За дверью стоял Янис Даугавиет.
9
Когда Эрик проснулся у себя в номере, ему стало не по себе. Чужими казались эти когда-то безвкусно окрашенные, а теперь поблекшие стены в темных пятнах от выплеснутого пива или вина. Чужим было это запыленное тусклое окно, хмуро взиравшее на закопченные крыши, и этот таз с грязной мыльной водой, в которой плавала дохлая муха, и эта источенная жучком, неудобная кровать, всем своим видом словно старавшаяся напомнить приезжим, что они не дома. Чужой и пустой была вся эта комната в третьеразрядной захудалой гостинице, где Эрик Краповский жил уже несколько дней.
Эрик поднялся, застелил постель, умылся, оделся и снова лег. Ничего другого не оставалось, как только ждать и ждать. После кипучей, полной напряжения и борьбы жизни, которую он вел в Елгаве, несколько дней вынужденного безделья казались ему теперь целой вечностью.
Лежа на скрипучей кровати, Эрик перебирал в памяти прошлое: он вспомнил школьных товарищей, жаркий грохочущий прокатный цех Лиепайского металлургического завода, куда он носил отцу обед, многоголосый гомон в порту, где мальчишки так любили слоняться и глазеть на суда. Он вспомнил, как набирал заголовок передовой для газеты «Коммунист»: «Трудящиеся Лиепаи, к оружию!», а через несколько часов сам уже держал в руках винтовку и, укрываясь от пуль, полз, прижимаясь к земле. Ноздри его щекотала такая мягкая и сочная трава, небо без единого облачка казалось таким ярким и близким, что Эрику совсем не хотелось умирать. Двадцать лет – не такой уж солидный возраст, а ведь в любую минуту он может расстаться с жизнью на залитом кровью Шкедском шоссе, где полегло уже немало героических защитников Лиепаи. И хотя Эрик Краповский совсем не хотел умирать, он, как и все комсомольцы Иманта Судмалиса,[11] сражался до последней минуты. Только чудом удалось ему вырваться из фашистского окружения. Когда Эрик, шагая по тенистой лесной тропе, вместо выстрелов услышал треск сухого хвороста под своими отяжелевшими ногами, лишь тогда он понял, что остался один.

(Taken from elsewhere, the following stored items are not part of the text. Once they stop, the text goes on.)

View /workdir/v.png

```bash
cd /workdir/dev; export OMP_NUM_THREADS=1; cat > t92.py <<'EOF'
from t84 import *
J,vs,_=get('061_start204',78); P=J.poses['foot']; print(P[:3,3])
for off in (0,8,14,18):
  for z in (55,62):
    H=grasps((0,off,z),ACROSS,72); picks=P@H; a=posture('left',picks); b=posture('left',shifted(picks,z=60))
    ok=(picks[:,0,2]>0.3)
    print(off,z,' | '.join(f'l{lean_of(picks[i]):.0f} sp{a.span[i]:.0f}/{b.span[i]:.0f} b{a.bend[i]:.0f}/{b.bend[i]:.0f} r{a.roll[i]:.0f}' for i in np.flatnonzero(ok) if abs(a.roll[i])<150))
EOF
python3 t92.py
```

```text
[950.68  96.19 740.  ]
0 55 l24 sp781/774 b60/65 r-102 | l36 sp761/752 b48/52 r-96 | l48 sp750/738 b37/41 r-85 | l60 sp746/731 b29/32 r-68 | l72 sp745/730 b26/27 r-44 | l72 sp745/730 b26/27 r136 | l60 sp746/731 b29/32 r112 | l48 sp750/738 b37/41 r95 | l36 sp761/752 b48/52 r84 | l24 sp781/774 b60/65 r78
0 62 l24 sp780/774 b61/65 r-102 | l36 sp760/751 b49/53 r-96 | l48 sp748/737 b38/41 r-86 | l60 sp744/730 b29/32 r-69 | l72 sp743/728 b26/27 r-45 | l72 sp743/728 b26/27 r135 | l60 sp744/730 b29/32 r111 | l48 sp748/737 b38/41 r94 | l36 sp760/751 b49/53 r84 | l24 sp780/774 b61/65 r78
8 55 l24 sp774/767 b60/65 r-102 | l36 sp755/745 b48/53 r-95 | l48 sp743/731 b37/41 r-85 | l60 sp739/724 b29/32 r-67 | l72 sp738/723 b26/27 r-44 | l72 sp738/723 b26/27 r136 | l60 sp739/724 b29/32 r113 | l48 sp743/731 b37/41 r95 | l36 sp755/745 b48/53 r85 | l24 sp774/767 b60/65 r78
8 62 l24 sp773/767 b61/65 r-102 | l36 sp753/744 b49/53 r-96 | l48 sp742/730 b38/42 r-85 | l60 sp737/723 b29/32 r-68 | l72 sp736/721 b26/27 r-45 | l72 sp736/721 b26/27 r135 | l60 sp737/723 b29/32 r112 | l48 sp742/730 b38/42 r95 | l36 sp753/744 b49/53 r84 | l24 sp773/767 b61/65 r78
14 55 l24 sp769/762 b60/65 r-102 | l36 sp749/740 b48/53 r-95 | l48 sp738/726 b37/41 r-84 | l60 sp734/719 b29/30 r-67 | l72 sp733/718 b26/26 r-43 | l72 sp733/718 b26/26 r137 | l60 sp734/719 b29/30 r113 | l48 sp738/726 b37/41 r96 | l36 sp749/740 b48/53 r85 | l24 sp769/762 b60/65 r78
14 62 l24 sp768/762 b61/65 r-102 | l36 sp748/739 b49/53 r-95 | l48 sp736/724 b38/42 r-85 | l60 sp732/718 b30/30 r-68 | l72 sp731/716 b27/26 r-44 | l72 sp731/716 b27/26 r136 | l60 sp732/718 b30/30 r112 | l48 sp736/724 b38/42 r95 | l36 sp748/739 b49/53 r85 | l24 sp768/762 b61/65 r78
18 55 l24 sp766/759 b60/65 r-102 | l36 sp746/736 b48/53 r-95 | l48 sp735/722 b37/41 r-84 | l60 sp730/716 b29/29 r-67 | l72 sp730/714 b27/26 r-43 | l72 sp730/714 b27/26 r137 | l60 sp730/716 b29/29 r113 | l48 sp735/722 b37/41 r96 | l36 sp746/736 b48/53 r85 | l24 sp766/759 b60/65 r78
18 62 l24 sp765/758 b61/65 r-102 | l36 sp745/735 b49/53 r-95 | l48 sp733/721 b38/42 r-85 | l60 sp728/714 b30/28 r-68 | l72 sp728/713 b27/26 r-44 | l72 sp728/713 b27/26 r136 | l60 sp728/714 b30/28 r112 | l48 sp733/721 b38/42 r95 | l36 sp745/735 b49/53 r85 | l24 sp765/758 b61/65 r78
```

…Выбравшись из лесов и болот, Эрик некоторое время скрывался в деревне. Подпольная борьба началась для Эрика в Елгаве, где ему удалось связаться с подпольной коммунистической организацией. И вот неделю назад он получил новое задание; отправиться в Ригу, остановиться в этой гостинице и ждать человека, который за ним придет. Но рижского товарища все не было.